As one nursing facility in New York has learned, asking employees or applicants about their family medical history can violate the Genetic Information Nondiscrimination Act (“GINA”) and draw the ire of the U.S Equal Employment Opportunity Commission (EEOC). Founders Pavilion, Inc., a former Corning, N.Y. nursing and rehabilitation center, will pay $370,000 to settle discrimination claims, the agency reported.

To help avoid these kinds of claims, check out our GINA FAQs. As discussed in those FAQs, under the GINA regulations, employers can take steps to protect themselves from liability such as by using a GINA “Safe Harbor Notice” – a statement directing the doctor not to ask for and/or disclose “genetic information” (i.e., family medical history).

According to the EEOC, the nursing facility requested family medical history as part of its post-offer, pre-employment medical exams of applicants. Subject to limited exceptions, GINA prevents employers from requesting genetic information or making employment decisions based on genetic information.

Many businesses conduct such exams. But what many of these businesses do not realize is that regulations issued by the EEOC to enforce GINA prohibit employers from requesting information about family medical history. This prohibition includes questions for which it is reasonably likely to acquire such information.
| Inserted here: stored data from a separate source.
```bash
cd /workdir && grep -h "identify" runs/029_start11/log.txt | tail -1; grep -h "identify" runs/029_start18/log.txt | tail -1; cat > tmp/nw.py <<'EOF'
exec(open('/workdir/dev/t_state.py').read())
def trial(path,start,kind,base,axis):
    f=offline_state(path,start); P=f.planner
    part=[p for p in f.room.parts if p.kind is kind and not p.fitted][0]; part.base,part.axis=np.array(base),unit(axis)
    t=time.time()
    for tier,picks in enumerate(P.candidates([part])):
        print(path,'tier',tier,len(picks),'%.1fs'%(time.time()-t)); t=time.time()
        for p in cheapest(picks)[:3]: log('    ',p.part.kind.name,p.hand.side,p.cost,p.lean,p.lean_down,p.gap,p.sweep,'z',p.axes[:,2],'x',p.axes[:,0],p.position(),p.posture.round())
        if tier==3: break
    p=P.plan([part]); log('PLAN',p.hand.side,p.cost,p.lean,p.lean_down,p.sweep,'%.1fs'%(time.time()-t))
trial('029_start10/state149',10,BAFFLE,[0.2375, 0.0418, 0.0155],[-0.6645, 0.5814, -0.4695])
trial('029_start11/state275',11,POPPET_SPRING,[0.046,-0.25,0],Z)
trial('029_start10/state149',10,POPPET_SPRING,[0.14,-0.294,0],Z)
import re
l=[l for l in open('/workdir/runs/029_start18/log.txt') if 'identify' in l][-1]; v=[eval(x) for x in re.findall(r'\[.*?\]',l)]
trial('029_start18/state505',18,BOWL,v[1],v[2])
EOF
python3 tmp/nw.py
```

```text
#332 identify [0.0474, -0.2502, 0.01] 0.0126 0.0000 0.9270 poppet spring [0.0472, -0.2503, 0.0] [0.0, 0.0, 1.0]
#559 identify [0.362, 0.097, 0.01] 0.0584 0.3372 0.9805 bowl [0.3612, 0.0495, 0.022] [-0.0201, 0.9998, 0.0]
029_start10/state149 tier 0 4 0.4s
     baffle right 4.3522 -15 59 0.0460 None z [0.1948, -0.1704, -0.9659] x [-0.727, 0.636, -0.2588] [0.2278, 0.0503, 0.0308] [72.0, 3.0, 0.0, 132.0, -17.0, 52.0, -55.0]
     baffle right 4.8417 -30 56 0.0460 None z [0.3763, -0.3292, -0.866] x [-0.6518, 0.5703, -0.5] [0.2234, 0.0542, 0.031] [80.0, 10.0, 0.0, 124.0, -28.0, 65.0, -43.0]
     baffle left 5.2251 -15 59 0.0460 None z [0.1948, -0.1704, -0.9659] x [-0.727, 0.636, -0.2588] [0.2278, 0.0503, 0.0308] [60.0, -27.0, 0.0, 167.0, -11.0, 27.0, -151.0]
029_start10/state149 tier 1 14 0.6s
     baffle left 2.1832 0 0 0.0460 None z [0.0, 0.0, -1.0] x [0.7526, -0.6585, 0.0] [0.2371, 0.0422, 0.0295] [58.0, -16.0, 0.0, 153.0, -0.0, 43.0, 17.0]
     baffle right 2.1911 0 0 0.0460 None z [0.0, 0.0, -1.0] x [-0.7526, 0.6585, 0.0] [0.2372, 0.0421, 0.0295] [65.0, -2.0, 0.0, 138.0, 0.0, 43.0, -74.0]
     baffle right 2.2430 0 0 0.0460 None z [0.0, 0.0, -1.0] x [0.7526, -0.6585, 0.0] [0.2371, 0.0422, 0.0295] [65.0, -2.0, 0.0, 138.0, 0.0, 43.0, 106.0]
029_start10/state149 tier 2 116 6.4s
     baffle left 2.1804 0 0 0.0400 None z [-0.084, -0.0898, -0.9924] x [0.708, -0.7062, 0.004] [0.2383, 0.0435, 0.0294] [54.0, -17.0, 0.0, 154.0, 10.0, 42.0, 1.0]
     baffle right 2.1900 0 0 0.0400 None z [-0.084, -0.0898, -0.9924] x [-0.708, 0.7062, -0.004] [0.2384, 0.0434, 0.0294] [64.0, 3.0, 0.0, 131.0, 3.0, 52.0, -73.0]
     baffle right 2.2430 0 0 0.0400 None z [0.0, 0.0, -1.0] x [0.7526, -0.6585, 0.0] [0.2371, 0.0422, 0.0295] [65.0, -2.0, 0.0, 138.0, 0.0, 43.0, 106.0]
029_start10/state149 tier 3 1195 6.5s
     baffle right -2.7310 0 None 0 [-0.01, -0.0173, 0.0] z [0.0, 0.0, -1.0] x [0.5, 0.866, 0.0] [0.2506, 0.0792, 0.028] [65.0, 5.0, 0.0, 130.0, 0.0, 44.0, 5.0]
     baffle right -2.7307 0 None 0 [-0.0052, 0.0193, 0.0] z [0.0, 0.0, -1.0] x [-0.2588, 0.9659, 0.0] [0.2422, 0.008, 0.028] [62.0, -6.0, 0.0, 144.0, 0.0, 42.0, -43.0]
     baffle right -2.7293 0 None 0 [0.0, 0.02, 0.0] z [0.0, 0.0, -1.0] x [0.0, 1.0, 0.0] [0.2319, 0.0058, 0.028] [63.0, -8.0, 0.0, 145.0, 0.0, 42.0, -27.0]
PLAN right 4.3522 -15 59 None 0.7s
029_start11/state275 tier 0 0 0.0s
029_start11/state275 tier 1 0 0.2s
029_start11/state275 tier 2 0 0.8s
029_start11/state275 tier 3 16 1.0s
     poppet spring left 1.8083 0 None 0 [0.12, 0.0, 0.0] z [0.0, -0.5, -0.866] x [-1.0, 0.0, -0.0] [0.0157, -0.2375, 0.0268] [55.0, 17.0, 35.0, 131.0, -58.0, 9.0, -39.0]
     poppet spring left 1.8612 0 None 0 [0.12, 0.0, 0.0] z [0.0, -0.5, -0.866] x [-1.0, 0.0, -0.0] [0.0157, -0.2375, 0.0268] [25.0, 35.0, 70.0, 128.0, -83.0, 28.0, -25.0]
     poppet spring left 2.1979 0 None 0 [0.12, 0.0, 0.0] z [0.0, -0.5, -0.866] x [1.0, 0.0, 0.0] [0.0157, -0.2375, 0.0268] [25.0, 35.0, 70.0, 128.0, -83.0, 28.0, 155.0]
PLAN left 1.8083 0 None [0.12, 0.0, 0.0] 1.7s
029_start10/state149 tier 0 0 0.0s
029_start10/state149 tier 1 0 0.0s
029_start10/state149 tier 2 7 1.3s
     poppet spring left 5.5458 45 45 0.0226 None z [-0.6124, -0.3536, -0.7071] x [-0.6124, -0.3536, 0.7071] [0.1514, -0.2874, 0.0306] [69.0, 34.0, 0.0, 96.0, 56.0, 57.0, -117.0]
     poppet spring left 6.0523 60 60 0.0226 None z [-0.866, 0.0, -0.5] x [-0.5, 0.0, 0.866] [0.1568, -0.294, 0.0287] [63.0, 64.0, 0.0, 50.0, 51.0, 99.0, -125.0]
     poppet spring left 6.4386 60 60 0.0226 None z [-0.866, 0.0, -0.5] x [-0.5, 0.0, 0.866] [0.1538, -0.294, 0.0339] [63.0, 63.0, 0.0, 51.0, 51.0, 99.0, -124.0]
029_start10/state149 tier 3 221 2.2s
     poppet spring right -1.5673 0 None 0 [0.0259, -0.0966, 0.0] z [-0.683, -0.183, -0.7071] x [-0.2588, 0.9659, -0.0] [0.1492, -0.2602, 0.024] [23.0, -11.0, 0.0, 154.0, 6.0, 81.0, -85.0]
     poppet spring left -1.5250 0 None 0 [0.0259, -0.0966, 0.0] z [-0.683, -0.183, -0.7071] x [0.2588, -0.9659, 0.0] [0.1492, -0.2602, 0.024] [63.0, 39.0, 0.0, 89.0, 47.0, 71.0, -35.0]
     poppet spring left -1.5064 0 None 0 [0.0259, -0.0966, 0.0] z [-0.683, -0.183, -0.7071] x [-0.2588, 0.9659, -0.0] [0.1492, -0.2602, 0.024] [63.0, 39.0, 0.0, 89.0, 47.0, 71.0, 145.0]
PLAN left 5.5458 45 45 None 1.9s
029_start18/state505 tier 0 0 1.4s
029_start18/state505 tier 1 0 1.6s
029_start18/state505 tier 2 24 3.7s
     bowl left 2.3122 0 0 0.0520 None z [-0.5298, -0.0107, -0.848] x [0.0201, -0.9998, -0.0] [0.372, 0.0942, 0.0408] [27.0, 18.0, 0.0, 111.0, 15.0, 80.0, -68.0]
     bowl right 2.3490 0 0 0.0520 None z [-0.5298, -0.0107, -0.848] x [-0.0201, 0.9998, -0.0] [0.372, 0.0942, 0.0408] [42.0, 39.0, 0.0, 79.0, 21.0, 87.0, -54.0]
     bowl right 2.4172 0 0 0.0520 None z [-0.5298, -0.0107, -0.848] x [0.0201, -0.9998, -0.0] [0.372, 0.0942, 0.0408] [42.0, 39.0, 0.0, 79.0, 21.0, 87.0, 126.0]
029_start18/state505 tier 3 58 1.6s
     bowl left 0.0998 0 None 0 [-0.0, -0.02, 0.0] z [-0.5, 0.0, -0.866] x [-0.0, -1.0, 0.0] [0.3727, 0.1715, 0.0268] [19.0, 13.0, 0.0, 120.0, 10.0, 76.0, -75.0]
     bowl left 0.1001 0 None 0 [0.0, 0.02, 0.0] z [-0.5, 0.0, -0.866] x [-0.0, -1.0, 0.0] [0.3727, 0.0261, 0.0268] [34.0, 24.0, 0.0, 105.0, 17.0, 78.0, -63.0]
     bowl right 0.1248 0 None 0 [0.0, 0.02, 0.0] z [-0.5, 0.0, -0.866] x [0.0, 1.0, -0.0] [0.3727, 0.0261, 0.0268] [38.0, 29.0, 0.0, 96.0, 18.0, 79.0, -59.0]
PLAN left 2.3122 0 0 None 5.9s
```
It also applies to virtually all inquiries employers make of employees and applicants such as, fitness for duty evaluations, examinations or inquiries in response to ADA reasonable accommodation requests, FMLA medical certifications, return to work exams, periodic annual medical exams, and even some purportedly “voluntary” wellness-related exams (unless the situation fits within a narrow GINA exception).

From the EEOC’s perspective, it may not matter if the request is made or the information received by the employer, or the employer’s agent, and the prohibition applies even if the request is not made directly to the employee or applicant. For example, EEOC regulations prohibit employers from searching employees’ or applicants’ social media sites for genetic information, although inadvertent acquisition does not violate the law.

Genetic discrimination is one of the six national priorities identified by the EEOC’s Strategic Enforcement Plan (SEP) and, therefore, an area employers should address as soon as possible through policy and training. However, employers should remember that GINA’s protections are not limited to prohibiting certain inquiries or acquisitions concerning genetic information. Genetic information can and frequently is acquired by employers. In that case, that information is subject to the same confidentiality requirements under the ADA. In addition, GINA has specific rules about when genetic information can be disclosed. So, employers need to be concerned not only about genetic information coming in, but also about how it can be used and whether it should be sent out.